Having dominated the world for such a long period of time, the West, led by the US, is not about to roll over and play dead. Consequently, it has chosen to defend its turfs by locking China in a tariff war, that is escalating and not relenting.

Malaysia, as a trade dependent country where 30 per cent of its Gross Domestic Products is exposed to international trade, cannot avoid the economic forces of such trade war.

Indeed, just right next to Malaysia is Singapore. Singapore's GDP is 10 times more reliant on international trade. It's GDP is 300 per cent more vulnerable to the peturbations of global trade.

If Sino-US conflict worsens ever further, Singapore would be hit, and Malaysia too. This is especially true in Johor, the state closest to Singapore, where tens of thousands of workers make a beeline to working in the city state each morning.

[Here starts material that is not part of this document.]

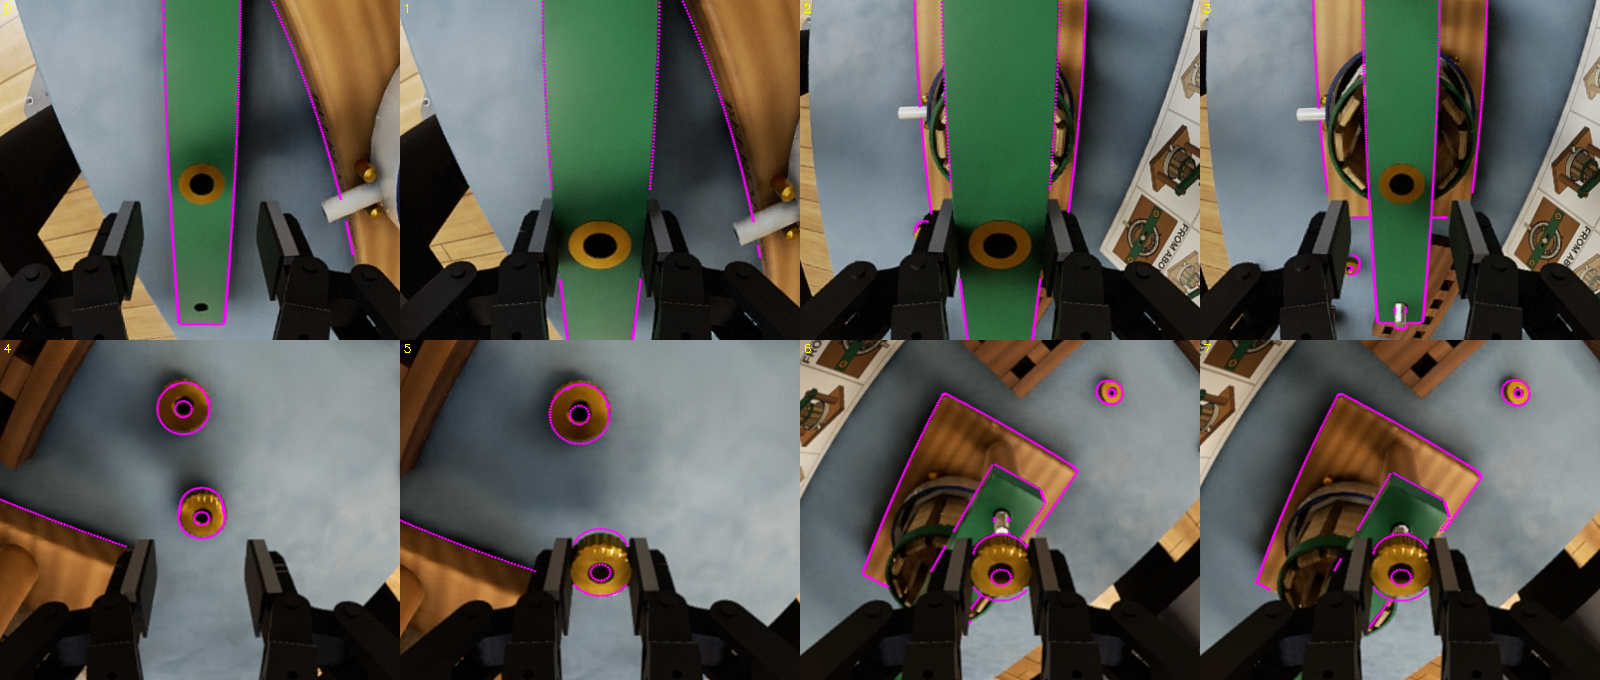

Although the trade war has had only a 0.4 per cent impact on the GDP of China and 0.2 per cent on the GDP of the United States, the impact will begin to show by 2020 when President Donald Trump is up for re-election.

Polls amplified in the news cycle of CNN Network already showed that more than 30 per cent of the voters do believe that President Donald Trump can be re-elected. This is a tell tale sign that President Donald Trump would be emboldened by these numbers to ratchet up the trade war against China.

China, meanwhile, cannot buckle precisely because President Xi Jin Ping is not the type of leader to blink first. How Trump and Xi assert their countries' respective economic strength and political will is bound to cause Malaysian economic to be hit hard in the short and medium term.

If Pakatan Harapan wants to go beyond one term, it has to focus on enhancing it's economic performance both within the region and without.

This includes counselling US and China to exercise self restraint, a message which Prime Minister Tun Dr Mahathir can deliver both at the Asean Leaders Summit in Bangkok in late June and also once again in November 2019.

* This is the personal opinion of the writer or publication and does not necessarily represent the views of Malay Mail.